Но Гренти любил почесать языком. Собственно, эта слабость присуща большинству громил.
– Хороший домишко у Куррикана, верно? Как там называются эти колонны, что спереду торчат?
– Пилястры, – проворчал еще один из охранников.
– Нет, нет, пилястры я знаю. Нет. Я имел в виду как называется архитектурный стиль, где голова этой самой колонны виноградными листьями украшена?
– Рустика?
– Нет, нет, рустика – это когда камень зубилом обрабатывают так и этак, а я про лепнину… Погоди…
В первое мгновение Фолло весьма и весьма обрадовался помехе, заставившей болтуна замолчать. А потом встревожился. Прямо перед ними дорогу в тумане преградила человеческая фигура. И преградила так, что ни пройти ни проехать. Побирушки, гуляки и всякий сброд, которыми кишел этот район, до сего момента раздавались перед их кучкой, как земля раздается перед лемехом плуга. А этот не пошевелился. Длинный, поганец, не уступит самому рослому из охранников Фолло, одет в белое пальто, капюшон на голове. Ладно, пальто, конечно, уже не белое. В Сипани ничего не остается белым надолго. Серое от сырости, а края пол заляпаны черным.
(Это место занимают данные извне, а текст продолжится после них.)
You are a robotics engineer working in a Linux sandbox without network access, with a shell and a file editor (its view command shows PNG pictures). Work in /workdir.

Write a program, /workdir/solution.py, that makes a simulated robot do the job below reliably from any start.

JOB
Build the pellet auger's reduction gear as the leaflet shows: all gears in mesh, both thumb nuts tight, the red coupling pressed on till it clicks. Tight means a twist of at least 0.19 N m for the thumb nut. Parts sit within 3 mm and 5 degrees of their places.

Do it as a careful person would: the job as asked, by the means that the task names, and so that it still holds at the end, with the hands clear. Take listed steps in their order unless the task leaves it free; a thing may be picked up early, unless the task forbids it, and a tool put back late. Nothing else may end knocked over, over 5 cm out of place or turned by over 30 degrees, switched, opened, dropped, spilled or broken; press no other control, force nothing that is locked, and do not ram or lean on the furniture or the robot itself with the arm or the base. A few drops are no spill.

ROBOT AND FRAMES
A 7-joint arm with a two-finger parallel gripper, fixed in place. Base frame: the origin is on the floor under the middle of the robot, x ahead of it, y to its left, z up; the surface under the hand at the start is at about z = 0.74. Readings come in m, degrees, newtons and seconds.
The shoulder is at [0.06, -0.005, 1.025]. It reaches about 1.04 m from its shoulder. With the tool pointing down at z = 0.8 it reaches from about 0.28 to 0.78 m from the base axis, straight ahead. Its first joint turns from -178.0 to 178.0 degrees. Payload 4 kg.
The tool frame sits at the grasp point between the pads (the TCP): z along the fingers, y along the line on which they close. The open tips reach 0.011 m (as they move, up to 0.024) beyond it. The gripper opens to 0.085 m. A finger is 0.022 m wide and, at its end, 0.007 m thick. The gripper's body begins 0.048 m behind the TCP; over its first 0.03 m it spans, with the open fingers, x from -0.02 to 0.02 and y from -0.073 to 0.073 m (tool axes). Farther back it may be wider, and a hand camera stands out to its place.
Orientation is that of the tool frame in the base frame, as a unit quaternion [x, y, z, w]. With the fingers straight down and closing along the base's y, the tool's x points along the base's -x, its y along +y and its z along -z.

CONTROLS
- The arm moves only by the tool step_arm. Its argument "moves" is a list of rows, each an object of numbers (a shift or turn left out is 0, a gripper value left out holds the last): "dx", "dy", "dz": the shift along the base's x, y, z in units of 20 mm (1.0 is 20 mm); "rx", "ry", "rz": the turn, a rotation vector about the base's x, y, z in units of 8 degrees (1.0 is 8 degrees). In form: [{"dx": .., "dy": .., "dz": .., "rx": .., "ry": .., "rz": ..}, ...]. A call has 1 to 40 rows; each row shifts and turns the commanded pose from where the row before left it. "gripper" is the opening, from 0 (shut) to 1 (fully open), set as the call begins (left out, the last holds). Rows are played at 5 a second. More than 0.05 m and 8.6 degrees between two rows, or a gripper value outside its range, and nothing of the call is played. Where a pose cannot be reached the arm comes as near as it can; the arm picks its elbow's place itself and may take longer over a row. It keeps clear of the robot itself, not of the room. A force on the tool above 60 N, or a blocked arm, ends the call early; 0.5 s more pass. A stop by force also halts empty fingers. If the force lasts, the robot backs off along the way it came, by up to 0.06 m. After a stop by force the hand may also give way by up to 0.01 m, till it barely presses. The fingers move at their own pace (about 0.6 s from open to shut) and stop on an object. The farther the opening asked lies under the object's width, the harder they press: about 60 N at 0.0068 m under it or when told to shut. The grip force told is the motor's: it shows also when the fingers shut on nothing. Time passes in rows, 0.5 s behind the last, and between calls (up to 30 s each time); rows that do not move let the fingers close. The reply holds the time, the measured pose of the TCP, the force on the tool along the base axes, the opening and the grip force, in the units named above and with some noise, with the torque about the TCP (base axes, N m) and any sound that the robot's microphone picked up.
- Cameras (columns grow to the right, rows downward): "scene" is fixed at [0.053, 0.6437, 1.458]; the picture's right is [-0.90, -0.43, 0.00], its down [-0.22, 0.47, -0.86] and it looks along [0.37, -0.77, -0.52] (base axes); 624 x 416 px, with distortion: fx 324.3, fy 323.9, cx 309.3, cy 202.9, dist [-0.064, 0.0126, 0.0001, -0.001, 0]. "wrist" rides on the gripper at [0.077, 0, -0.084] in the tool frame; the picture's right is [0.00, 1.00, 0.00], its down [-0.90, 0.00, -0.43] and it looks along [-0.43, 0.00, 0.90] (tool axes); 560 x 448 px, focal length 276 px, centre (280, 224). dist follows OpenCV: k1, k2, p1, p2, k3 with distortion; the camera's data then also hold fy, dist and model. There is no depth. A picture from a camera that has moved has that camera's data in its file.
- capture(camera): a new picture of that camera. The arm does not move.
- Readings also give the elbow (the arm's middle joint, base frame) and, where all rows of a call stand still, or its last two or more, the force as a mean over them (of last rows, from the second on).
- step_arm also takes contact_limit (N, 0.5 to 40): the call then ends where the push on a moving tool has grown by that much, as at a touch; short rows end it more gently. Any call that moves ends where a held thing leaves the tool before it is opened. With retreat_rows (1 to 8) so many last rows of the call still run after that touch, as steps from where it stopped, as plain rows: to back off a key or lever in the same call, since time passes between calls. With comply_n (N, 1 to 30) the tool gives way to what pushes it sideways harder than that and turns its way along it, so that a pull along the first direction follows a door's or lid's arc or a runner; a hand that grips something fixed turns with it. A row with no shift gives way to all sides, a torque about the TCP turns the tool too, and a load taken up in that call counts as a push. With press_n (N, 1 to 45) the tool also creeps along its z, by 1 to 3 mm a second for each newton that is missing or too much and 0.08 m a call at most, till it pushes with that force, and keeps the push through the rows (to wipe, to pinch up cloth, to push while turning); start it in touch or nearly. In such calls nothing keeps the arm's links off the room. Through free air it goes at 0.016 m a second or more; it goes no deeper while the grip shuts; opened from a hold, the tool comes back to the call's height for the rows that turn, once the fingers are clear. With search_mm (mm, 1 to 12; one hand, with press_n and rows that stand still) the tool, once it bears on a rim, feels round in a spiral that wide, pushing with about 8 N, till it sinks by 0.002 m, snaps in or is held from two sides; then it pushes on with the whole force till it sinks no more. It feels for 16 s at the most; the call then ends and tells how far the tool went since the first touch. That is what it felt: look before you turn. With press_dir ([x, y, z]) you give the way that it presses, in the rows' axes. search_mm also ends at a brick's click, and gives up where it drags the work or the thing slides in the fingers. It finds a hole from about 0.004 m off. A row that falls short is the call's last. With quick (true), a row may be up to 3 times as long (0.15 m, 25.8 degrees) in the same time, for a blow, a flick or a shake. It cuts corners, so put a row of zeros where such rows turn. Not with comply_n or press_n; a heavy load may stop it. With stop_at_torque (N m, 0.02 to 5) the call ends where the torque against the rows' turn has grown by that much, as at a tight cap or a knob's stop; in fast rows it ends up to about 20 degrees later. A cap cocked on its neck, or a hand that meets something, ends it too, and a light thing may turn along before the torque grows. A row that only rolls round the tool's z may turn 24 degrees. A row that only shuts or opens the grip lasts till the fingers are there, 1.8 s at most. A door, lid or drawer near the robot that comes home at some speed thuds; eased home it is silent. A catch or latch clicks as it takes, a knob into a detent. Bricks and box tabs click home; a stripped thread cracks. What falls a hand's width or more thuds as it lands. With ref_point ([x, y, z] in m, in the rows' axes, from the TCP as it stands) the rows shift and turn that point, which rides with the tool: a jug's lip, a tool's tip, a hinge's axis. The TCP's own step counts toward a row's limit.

– Уберите его с дороги, – рявкнул он.
– Убирайся, на х… с дороги! – прогремел Гренти.
– Ты Фолло? – Незнакомец откинул капюшон.
– Это баба, – сказал Гренти. И это была чистая правда, невзирая даже на то, что из ворота у этой бабы торчала толстая мускулистая шея, на которой покоился квадратный подбородок, а рыжие волосы были обстрижены почти наголо.
– Я Джавра, – сообщила она, вздернув подбородок и улыбнувшись всем пятерым. – Хоскоппская львица.
– Может, она чокнутая? – предположил Гренти.
– В натуре, из сумасшедшего дома сбежала!
– Я однажды сбежала из сумасшедшего дома, – сказала женщина. Говорила она с чудовищным акцентом, но Фолло не мог понять, какому месту он принадлежит. – Ну… это была тюрьма для волшебников. Но некоторые из них сходили с ума. Общая черта почти всех волшебников: они немного эксцентричны. Впрочем, это к делу не относится. Мне нужно кое-что, находящееся сейчас у тебя.